BAM looks for the "lumpiness gene" in the very early universe by measuring tiny fluctuations in the cosmic background radiation — a faint glow from the expanding fireball created by the Big Bang.

"The thing that I find particularly exciting is we're studying how clumpy [the universe] started. We are really measuring, directly, the conditions of the Big Bang," says Halpern.

Big Bang theory says that all matter, energy, and even space and time were born in a single instant of cosmic creation, probably about 12 billion to 15 billion years ago.

At first, the rapidly expanding universe was incredibly hot and dense — too hot, in fact, for matter to form. It was also opaque, so you wouldn't have been able to see from one "side" of the universe to the other.

About 300,000 years after the Big Bang, though, the fireball had cooled to 4,000 degrees Kelvin — a little cooler than the surface of the Sun. (One degree Kelvin is equal to one degree Celsius, but the Kelvin scale starts at absolute zero, which is -273 degrees Celsius and -459 degrees Fahrenheit.) Hydrogen atoms formed, and the universe became transparent.

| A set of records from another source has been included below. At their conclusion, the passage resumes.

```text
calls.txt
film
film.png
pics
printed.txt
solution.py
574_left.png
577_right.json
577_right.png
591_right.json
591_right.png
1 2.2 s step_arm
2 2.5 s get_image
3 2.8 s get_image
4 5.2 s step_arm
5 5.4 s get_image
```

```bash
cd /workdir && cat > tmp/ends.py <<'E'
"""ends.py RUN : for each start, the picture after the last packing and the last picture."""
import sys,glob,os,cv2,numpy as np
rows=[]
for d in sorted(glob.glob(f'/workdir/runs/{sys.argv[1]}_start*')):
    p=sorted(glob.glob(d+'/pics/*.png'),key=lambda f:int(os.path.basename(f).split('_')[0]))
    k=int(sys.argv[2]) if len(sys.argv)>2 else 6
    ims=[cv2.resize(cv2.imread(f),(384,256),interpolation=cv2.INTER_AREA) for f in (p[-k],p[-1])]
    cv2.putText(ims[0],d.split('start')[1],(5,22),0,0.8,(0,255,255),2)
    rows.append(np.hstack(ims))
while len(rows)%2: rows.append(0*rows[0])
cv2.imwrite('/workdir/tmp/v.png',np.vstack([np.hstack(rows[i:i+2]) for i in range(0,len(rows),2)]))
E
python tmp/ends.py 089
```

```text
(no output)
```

But the glow of the opaque fireball is still visible, because as astronomers look deeper into the universe, they're looking farther back in time. The expansion of the universe has stretched the light from the fireball and lowered its equivalent temperature, so it now appears at a temperature of about 2.7 degrees Kelvin. It forms a faint glow across the entire sky, which is detectable only by microwave instruments. Studying the background radiation from Earth's surface is difficult because the atmosphere distorts the view.

Mark Halpern makes last-minute adjustments to BAM's instruments.

The cosmic background was discovered in 1965, and at first glance it appeared isotropic, with the same intensity (or temperature) in every direction. In 1992, though, the Cosmic Background Explorer (COBE) satellite mapped subtle variations corresponding to temperature differences of just 0.0002 degrees Kelvin. These variations indicate that the universe was already showing some clumpiness at an age of just 300,000 years — long before the formation of individual galaxies.

The size of the clumps can also help scientists determine the mass of the universe; more big clumps means more mass. That's important because the fate of the universe may depend on its mass. If the universe contains enough stars, planets, and "dark matter," their combined gravity could halt the expansion of the universe and drag everything together again. Most observations suggest there isn't enough mass in the universe to cause such a collapse. (A recent discovery also suggests that the universe contains a "repulsive" energy that is causing the expansion of the universe to accelerate. See page 20 for details.)

COBE mapped the background radiation across the entire sky, but each "point" on its map was as wide as 14 full Moons. To fully understand the structure of the early universe, astronomers must see finer details.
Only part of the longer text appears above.